It appears that Spirit of ’77 will not remain the only production from this company however, as even now a new venture has taken shape. A member of this illustrious group, David Kizzia,  has designed a game entitled Bedlam Hall and placed its creation, once more, into the hands of potential investors via the website Kickstarter. Apparently it has generated some interest as it has reached already the agreed upon amount to which was needed for its funding. Were I one to resort to such base celebratory expressions as “whooping”, or “hollering”, now would be such a time as to exhibit such behavior. I will however simply offer a stoic nod and offer my felicitations.
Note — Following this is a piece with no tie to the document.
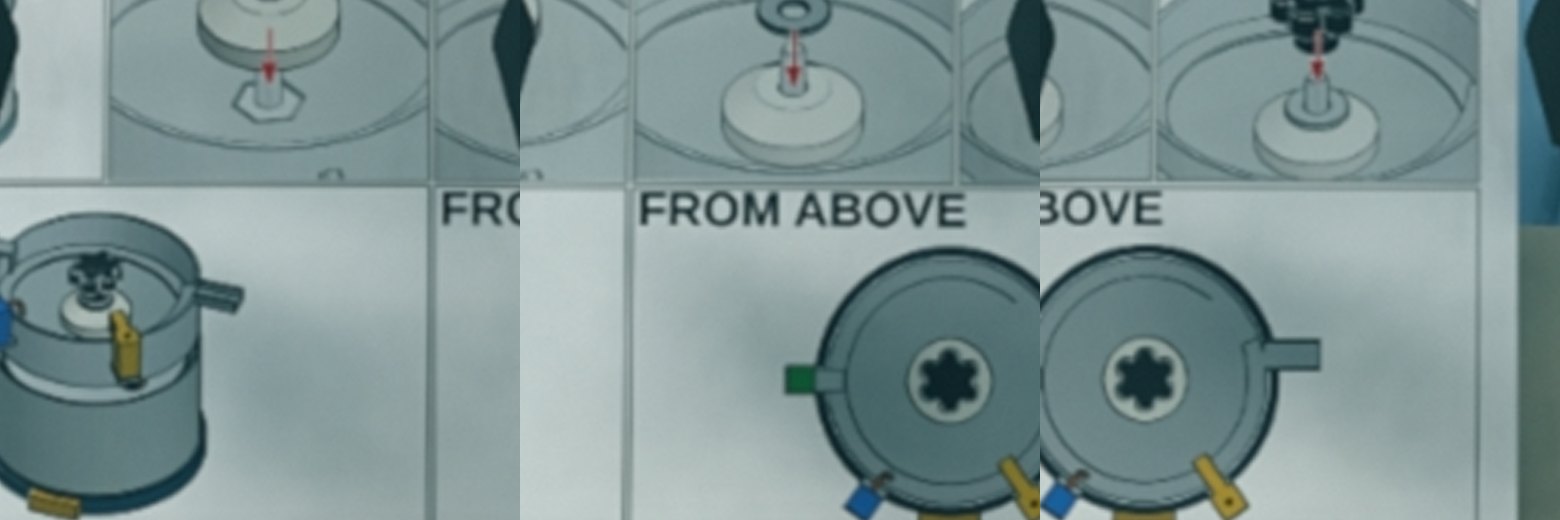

What is Bedlam Hall you may ask? Well, if one cannot seek the answers themselves I suppose it behooves me to make it my duty to inform. I am but a servant in such regards after all. Bedlam Hall has the purpose of placing its players in the roles of much put upon servants in the great household of the Blackwood Family. They will then have the esteemed pleasure of serving at their masters’ beck and call diligently, and securing for themselves the prestige of being useful members of the staff. It is truly that simple, nothing else to worry one’s head about. What’s that? Rumors of the macabre? Well now, certainly every great family holds its own secrets and machinations. Who are we to question their day to day activities? We are there to serve and if that includes having to survive meager bouts of insanity or a run in with some eldritch horror, that strikes me as part of the job and need not be remarked upon! Honestly, you should be more careful not to besmirch the good Blackwood name!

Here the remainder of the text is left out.